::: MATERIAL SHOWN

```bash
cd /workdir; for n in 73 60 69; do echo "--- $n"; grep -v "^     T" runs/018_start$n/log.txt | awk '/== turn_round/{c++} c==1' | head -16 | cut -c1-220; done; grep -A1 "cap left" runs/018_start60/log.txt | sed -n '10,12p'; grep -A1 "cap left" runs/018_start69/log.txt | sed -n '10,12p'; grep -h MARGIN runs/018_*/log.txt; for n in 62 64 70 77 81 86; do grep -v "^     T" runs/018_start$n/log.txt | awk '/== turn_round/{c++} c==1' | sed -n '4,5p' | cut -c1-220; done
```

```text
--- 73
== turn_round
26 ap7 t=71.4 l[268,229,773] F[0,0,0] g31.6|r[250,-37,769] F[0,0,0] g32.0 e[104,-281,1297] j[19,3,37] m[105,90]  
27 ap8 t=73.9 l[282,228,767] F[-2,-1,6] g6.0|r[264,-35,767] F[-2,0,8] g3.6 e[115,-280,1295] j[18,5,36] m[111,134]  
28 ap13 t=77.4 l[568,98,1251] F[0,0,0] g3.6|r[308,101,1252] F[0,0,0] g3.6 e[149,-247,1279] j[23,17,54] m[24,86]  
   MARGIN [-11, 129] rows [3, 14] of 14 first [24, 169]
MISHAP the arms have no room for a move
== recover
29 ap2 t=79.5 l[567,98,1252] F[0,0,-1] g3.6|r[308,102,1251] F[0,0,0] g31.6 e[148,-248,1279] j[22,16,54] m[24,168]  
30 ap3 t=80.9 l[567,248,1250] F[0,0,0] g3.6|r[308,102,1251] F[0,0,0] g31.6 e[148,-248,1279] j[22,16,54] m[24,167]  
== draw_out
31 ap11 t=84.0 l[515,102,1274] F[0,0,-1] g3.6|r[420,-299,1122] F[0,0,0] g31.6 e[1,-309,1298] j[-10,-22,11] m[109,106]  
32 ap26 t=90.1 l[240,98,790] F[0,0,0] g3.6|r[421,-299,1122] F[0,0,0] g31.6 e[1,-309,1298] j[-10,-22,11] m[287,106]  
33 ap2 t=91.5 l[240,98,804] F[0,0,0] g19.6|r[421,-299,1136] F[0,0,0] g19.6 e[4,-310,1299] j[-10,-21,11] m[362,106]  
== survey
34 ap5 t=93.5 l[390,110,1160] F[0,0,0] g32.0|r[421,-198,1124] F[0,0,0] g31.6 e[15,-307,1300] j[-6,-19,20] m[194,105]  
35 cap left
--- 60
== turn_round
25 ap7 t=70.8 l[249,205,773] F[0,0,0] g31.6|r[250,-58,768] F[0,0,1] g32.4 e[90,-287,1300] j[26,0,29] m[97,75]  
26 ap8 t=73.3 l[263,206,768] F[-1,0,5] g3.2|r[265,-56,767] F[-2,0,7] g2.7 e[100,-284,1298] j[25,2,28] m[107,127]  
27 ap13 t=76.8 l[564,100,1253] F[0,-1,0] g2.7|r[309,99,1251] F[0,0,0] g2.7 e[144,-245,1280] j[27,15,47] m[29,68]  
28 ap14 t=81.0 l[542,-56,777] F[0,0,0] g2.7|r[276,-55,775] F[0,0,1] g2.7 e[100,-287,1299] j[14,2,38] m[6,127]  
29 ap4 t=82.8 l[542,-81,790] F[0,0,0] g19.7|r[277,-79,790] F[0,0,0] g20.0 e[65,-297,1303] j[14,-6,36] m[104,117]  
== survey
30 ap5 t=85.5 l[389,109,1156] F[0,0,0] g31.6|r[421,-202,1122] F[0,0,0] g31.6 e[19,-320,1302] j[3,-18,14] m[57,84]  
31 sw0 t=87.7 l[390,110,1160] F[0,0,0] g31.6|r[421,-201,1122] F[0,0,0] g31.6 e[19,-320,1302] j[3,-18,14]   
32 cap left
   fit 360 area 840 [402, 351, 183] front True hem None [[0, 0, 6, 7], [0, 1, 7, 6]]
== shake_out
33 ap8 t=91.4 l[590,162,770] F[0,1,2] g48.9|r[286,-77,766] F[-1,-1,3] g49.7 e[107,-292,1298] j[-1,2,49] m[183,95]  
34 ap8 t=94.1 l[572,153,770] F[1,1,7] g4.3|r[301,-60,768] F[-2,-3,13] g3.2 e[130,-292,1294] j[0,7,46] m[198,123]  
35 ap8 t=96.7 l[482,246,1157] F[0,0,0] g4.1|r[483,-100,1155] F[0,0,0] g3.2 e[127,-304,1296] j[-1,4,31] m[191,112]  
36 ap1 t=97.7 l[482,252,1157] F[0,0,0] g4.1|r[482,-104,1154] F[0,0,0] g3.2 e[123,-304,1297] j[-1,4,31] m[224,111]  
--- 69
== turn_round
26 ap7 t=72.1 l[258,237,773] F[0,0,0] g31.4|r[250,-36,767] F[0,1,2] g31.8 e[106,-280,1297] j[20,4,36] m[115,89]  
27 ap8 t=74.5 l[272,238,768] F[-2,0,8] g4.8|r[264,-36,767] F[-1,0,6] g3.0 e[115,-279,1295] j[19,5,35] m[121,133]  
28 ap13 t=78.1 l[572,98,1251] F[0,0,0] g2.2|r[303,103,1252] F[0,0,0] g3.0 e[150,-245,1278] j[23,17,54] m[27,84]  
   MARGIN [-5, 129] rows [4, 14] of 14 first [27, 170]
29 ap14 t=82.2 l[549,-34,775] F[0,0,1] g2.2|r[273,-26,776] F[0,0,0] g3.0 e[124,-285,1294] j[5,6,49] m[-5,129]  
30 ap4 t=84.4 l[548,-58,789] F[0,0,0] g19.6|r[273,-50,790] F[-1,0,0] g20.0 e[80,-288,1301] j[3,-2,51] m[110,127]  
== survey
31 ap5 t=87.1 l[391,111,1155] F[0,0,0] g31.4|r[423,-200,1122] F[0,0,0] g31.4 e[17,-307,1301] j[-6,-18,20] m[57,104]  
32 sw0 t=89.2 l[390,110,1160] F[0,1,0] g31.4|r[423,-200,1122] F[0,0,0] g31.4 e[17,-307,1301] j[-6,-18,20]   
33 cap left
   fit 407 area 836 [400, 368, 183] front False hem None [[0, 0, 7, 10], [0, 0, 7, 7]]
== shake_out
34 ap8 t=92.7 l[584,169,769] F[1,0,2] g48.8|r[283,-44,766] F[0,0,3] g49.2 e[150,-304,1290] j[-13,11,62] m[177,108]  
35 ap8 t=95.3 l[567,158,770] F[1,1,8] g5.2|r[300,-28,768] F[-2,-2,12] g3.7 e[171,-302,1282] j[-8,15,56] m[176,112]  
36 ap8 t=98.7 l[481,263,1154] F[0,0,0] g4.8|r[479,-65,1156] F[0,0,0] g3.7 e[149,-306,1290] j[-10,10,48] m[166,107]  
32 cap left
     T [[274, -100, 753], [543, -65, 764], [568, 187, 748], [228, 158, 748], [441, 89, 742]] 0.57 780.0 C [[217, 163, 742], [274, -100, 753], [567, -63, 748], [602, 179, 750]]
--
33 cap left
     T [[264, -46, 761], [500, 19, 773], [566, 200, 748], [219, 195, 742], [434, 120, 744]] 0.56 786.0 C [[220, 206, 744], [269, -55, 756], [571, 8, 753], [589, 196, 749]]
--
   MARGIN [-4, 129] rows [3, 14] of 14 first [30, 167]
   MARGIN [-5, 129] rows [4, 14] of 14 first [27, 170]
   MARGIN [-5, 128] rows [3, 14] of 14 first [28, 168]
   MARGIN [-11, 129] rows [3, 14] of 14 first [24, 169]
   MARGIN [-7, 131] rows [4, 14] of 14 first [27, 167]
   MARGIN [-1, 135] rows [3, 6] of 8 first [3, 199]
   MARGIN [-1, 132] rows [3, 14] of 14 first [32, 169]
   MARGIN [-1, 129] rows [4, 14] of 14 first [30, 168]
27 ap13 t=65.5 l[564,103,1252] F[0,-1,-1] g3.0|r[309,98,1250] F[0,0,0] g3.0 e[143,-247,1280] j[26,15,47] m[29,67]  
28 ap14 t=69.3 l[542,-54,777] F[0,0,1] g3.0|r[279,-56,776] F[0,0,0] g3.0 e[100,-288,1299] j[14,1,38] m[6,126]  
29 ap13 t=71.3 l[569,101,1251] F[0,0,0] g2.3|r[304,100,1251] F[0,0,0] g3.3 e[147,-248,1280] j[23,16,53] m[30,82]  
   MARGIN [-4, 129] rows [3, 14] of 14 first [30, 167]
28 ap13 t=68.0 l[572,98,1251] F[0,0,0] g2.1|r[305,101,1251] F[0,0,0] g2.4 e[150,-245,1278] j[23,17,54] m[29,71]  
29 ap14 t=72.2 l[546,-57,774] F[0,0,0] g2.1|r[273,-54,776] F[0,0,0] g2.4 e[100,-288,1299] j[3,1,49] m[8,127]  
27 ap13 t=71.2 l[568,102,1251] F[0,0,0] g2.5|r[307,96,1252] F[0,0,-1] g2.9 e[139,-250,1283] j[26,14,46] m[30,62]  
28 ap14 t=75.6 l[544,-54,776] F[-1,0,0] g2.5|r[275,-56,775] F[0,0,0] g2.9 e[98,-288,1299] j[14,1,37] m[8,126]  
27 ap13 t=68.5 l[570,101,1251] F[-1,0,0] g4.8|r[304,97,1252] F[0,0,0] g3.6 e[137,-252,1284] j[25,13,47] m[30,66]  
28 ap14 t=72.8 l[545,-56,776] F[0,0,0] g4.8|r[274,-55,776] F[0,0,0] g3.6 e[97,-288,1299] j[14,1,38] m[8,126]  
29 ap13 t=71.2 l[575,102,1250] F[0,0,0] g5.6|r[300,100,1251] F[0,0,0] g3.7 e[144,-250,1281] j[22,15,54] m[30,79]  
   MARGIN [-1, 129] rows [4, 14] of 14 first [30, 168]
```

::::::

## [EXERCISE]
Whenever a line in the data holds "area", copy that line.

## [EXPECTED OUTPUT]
   fit 360 area 840 [402, 351, 183] front True hem None [[0, 0, 6, 7], [0, 1, 7, 6]]
   fit 407 area 836 [400, 368, 183] front False hem None [[0, 0, 7, 10], [0, 0, 7, 7]]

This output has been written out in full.